It’s another dystopian young adult novel… yes, I’m having a bit of a marathon.
I bought this series when I was on holiday last year, along with 12 other books and 15 kindle books (not exaggerating – I counted!) but it got put on the back burner with moving and everything.
From the blurb:
“Kyla’s memory has been erased, her personality wiped blank, her memories lost forever.
She’s been Slated.
The government claims she was a terrorist, and that they are giving her a second chance – as long as she plays by their rules. But echoes of the past whisper in Kyla’s mind. Someone is lying to her, and nothing is as it seems. Who can she trust in her search for the truth?”
We join Kyla at the start of the novel as she completes a nine month rehabilitation sentence at a hospital for “Slated” teens. Slating is removing all of a persons memories, thoughts, feelings, personality… everything that makes them them. This gives the subject a fresh start; a clean slate. Slating is an extreme surgery which is only performed when a person is a threat to themselves or the government. Only the under 16’s can be slated. Kyla has had to relearn how to walk, talk and behave in society; she has been assigned a new family who will help her to readjust and monitor her movements.
To keep Kyla in check she is fitted with a “levo” – a wrist band which monitors her emotions and interacts with a chip in her brain. Powerful negative emotions are deemed harmful to society, so if a Slated is too upset or angry the chip forces them to blackout, and in extreme circumstances will cause the person to fall into seizures, from which they might never wake up.
Kyla has been told that a person is only Slated as a punishment for a crime, or if they pose a risk to themselves. Once a person is Slated every trace of personality and memory should be removed, but Kyla has dreams and nightmares she believes are from her former life.

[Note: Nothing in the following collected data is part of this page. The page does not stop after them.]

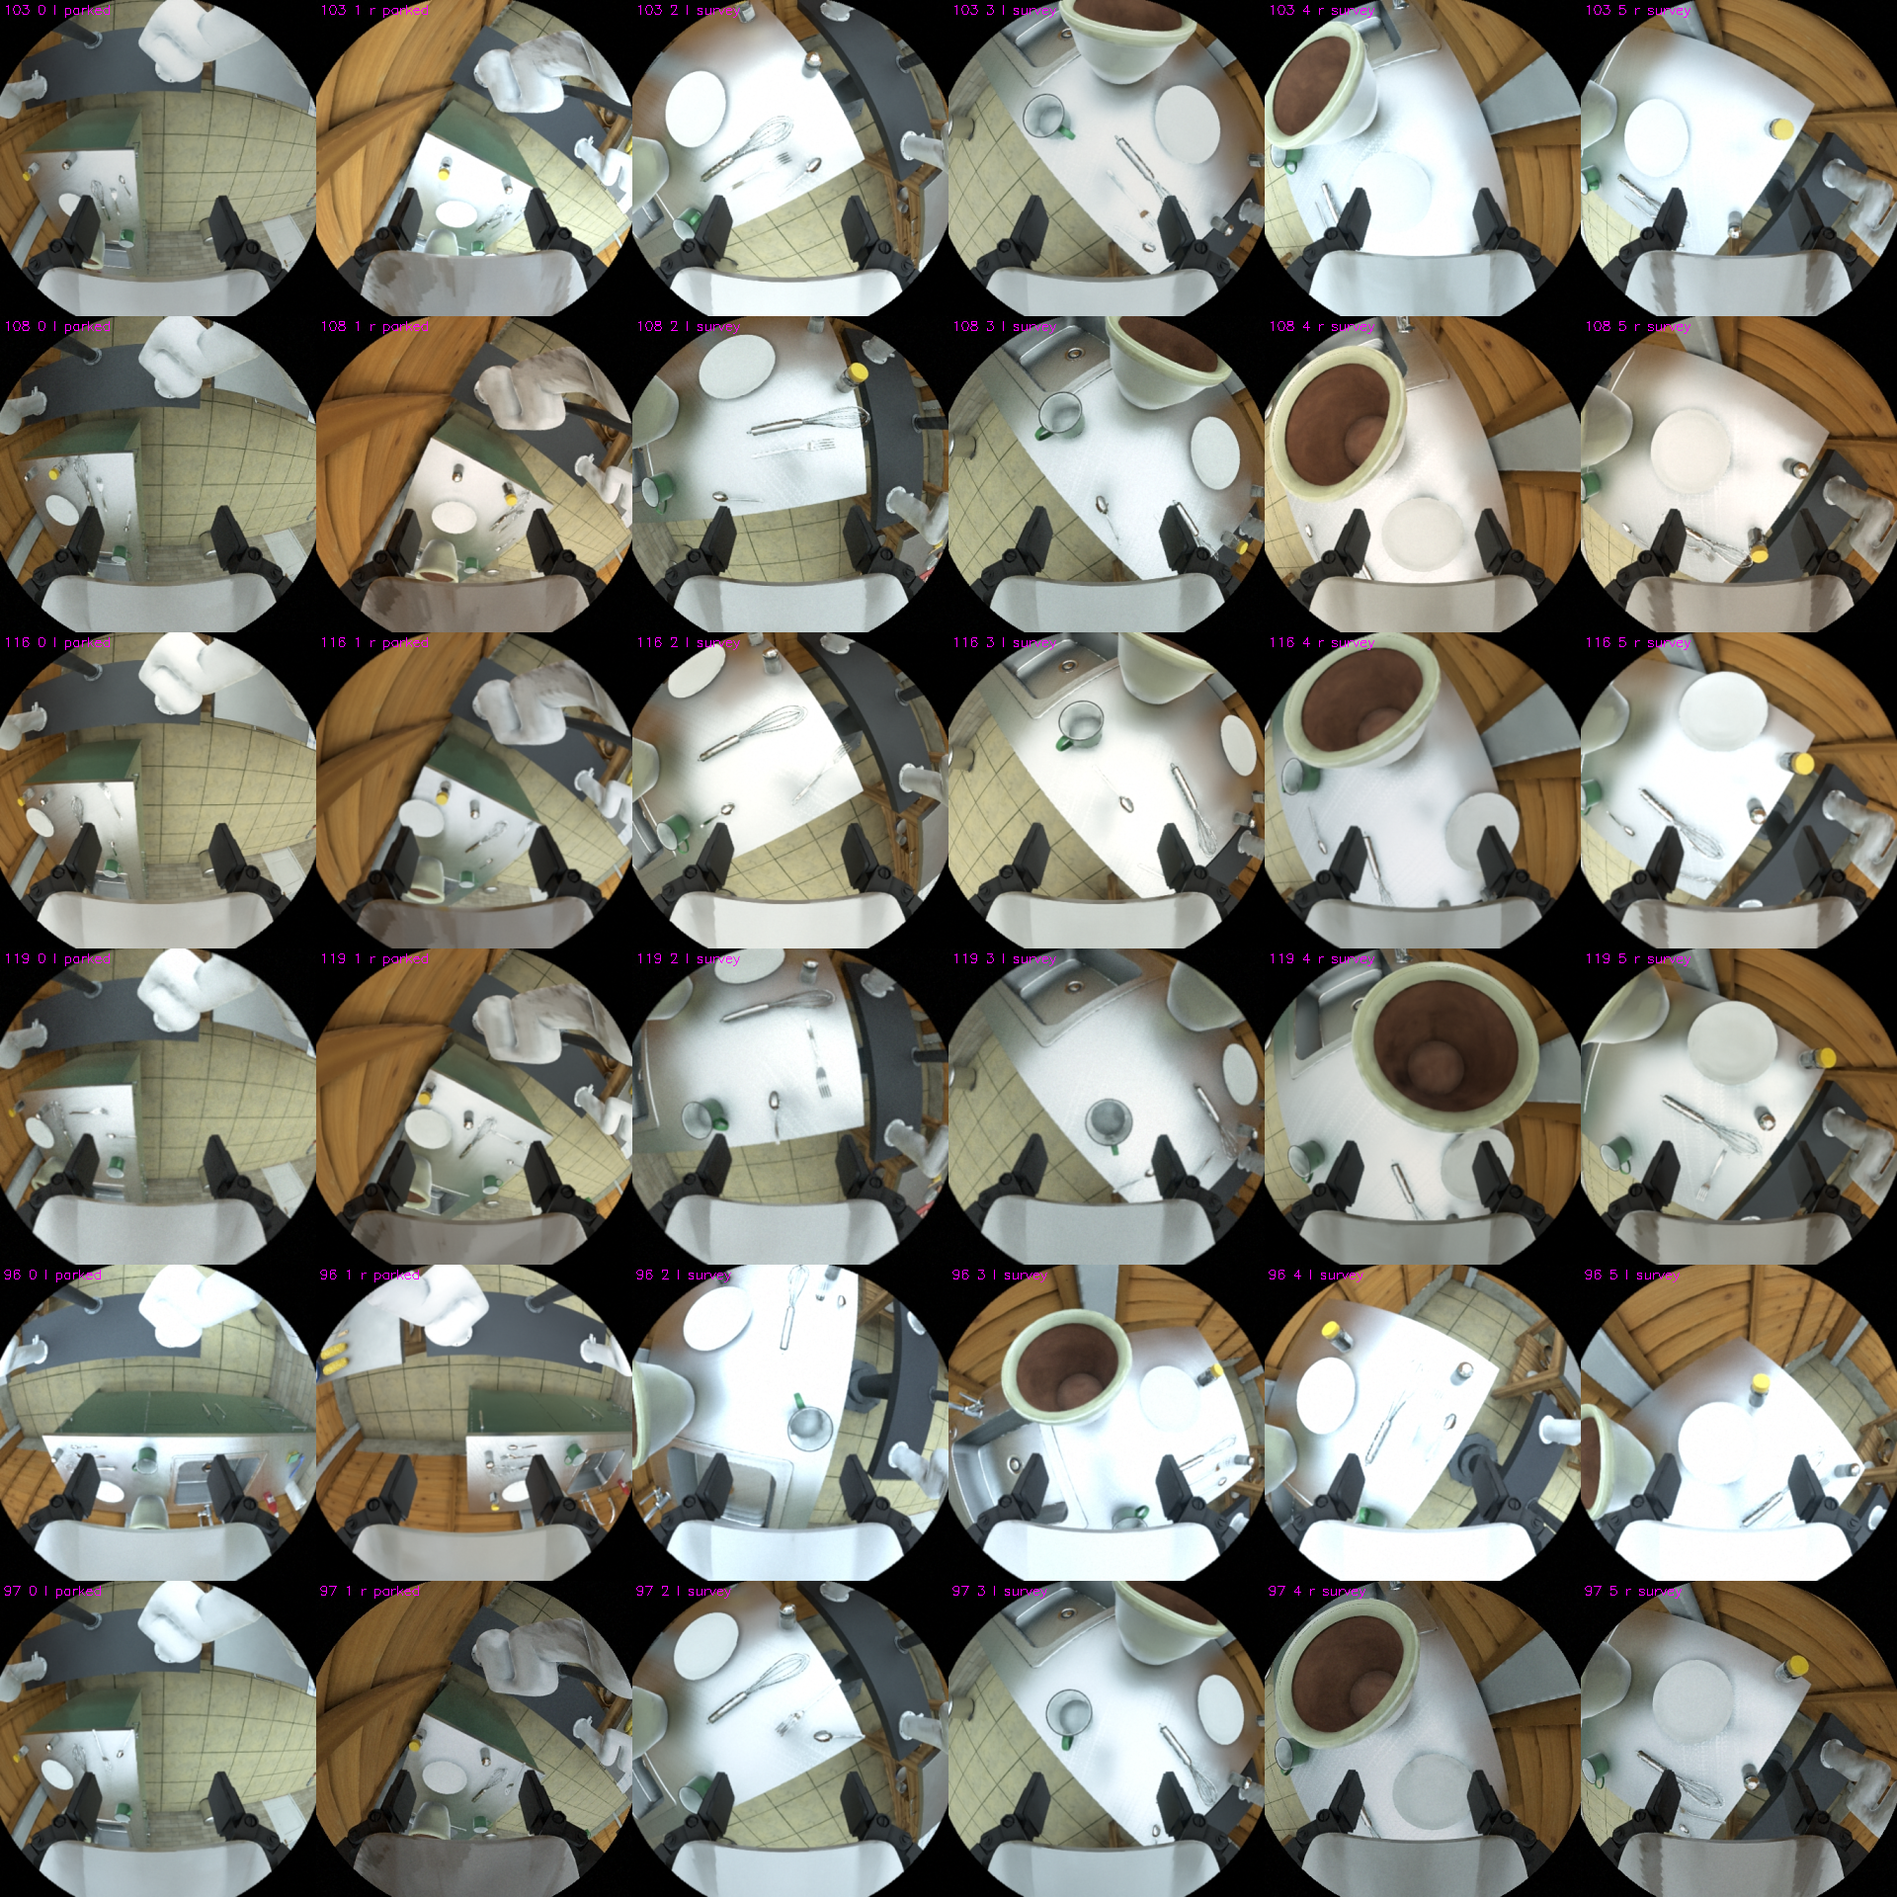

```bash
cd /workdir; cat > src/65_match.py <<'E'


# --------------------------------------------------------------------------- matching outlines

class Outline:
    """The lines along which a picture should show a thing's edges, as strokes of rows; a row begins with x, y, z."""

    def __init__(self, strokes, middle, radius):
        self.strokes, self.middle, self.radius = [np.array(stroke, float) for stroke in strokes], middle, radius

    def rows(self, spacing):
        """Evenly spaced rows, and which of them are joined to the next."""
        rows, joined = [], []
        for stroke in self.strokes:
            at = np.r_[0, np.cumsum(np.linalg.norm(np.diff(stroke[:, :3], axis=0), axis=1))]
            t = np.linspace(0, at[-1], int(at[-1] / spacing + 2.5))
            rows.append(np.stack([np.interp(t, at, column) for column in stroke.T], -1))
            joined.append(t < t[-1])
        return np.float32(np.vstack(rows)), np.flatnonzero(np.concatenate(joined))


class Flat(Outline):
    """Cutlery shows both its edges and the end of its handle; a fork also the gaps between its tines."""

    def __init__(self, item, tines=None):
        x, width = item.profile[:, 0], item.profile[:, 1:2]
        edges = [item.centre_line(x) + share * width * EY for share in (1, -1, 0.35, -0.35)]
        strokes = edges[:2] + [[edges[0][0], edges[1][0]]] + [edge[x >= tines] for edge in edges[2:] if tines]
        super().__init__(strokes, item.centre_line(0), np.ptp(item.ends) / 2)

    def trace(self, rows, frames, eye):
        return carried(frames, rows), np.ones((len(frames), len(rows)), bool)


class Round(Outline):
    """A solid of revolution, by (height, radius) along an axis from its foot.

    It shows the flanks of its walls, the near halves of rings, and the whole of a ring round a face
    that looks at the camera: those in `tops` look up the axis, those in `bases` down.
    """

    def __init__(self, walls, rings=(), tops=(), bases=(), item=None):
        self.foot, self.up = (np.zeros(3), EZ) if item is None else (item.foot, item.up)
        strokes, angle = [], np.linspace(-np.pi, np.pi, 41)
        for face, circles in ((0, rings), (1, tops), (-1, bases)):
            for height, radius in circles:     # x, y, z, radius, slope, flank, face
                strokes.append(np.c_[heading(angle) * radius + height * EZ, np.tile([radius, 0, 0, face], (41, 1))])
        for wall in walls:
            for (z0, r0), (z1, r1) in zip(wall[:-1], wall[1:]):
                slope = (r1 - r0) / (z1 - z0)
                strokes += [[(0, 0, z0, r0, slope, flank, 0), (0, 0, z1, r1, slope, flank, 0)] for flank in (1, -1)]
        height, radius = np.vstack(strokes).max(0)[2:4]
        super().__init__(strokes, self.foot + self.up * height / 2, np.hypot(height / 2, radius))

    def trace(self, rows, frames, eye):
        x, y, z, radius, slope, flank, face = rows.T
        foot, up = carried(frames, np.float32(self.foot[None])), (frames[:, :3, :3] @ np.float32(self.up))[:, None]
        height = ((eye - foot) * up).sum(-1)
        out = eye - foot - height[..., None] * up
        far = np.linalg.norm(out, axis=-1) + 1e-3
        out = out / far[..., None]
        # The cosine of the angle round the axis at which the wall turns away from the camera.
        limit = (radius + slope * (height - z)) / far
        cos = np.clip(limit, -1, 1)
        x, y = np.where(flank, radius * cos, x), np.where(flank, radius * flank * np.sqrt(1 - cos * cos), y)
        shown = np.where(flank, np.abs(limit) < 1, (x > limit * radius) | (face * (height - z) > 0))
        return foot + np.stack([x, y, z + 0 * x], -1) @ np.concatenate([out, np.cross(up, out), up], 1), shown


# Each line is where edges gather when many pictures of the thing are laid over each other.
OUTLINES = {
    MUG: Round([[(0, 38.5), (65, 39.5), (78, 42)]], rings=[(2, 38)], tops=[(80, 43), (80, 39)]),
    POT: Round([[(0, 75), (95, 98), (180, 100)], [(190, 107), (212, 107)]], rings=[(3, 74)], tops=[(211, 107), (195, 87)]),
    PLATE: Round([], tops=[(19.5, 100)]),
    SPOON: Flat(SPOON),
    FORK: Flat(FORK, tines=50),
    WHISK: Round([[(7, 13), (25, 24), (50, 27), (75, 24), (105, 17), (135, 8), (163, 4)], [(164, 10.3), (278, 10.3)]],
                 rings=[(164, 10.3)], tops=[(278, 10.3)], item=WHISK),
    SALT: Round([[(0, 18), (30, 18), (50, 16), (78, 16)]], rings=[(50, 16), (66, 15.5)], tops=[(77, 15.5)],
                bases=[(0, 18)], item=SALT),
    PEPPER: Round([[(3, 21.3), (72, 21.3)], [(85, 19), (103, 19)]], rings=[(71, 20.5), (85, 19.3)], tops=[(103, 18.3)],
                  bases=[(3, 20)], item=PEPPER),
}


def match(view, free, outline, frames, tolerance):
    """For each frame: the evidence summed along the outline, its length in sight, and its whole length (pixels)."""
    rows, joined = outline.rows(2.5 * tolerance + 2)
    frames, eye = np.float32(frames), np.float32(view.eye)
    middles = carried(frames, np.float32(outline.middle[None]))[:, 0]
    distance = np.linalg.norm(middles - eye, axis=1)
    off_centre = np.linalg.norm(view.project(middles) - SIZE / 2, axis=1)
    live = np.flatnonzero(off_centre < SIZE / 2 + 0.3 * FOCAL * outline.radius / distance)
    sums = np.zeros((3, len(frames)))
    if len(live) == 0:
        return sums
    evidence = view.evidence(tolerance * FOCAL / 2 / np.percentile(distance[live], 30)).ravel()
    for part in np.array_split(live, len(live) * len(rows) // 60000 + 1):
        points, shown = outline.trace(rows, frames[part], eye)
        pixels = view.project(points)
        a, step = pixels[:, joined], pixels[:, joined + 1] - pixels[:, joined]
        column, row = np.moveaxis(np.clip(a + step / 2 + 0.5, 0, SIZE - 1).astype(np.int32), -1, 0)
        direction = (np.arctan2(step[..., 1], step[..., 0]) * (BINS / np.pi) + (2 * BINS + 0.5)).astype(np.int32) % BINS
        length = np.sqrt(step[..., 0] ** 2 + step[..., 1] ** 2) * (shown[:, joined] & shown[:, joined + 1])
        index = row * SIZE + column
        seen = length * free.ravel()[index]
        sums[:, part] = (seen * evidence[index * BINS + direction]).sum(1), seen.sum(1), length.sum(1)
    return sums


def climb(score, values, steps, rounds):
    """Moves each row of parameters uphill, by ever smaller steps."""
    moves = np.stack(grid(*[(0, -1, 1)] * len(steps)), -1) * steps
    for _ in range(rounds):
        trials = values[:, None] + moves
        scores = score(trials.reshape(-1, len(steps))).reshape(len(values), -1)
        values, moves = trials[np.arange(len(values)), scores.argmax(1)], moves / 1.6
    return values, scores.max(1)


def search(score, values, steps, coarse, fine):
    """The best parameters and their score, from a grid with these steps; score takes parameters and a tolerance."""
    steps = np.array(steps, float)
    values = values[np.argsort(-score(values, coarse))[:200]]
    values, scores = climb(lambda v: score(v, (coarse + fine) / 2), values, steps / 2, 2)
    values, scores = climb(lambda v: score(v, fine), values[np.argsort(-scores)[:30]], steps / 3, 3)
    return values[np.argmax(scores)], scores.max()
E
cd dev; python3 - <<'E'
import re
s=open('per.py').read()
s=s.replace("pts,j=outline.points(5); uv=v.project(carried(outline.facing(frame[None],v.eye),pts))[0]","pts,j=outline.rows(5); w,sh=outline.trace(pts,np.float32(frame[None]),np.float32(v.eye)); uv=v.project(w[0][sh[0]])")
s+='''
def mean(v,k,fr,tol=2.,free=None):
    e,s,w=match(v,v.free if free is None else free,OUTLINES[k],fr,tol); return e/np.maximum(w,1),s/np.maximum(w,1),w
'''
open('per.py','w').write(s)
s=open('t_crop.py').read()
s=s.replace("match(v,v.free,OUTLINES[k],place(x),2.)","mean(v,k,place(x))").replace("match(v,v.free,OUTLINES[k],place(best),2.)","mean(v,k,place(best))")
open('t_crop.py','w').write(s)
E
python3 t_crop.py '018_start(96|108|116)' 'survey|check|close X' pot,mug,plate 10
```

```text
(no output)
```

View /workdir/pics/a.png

Kyla is more aware than the other Slated; her adoptive sister Amy is very innocent and almost childlike, she accepts everything she is told without question, but Kyla starts to think she hasn’t been told the whole truth. Her every move is monitored, her teachers and counsellors have to provide reports on her behaviour, update the hospital on her period of adjustment. If Kyla doesn’t perform as expected she could be returned.
Kyla doesn’t know who she is or who she can trust.
This is a really interesting premise, the story itself is gripping and quite fast paced. This is definitely a YA novel, but still thoroughly enjoyable. My only issue was that I felt Kyla displayed less than commonsense at key points in the story, which seemed out of character. This was an example, I felt, of the character doing something because the plot required it; it just didn’t feel natural.
Overall an enjoyable read and I’m looking forward to book 2. Unfortunately I am currently on the train, and I don’t have the book with me, so I’m going to re-read a chick lit favourite. Yippee for my kindle!
Hope you are all having a great Monday, and let me know if you’ve read/ plan to read this book.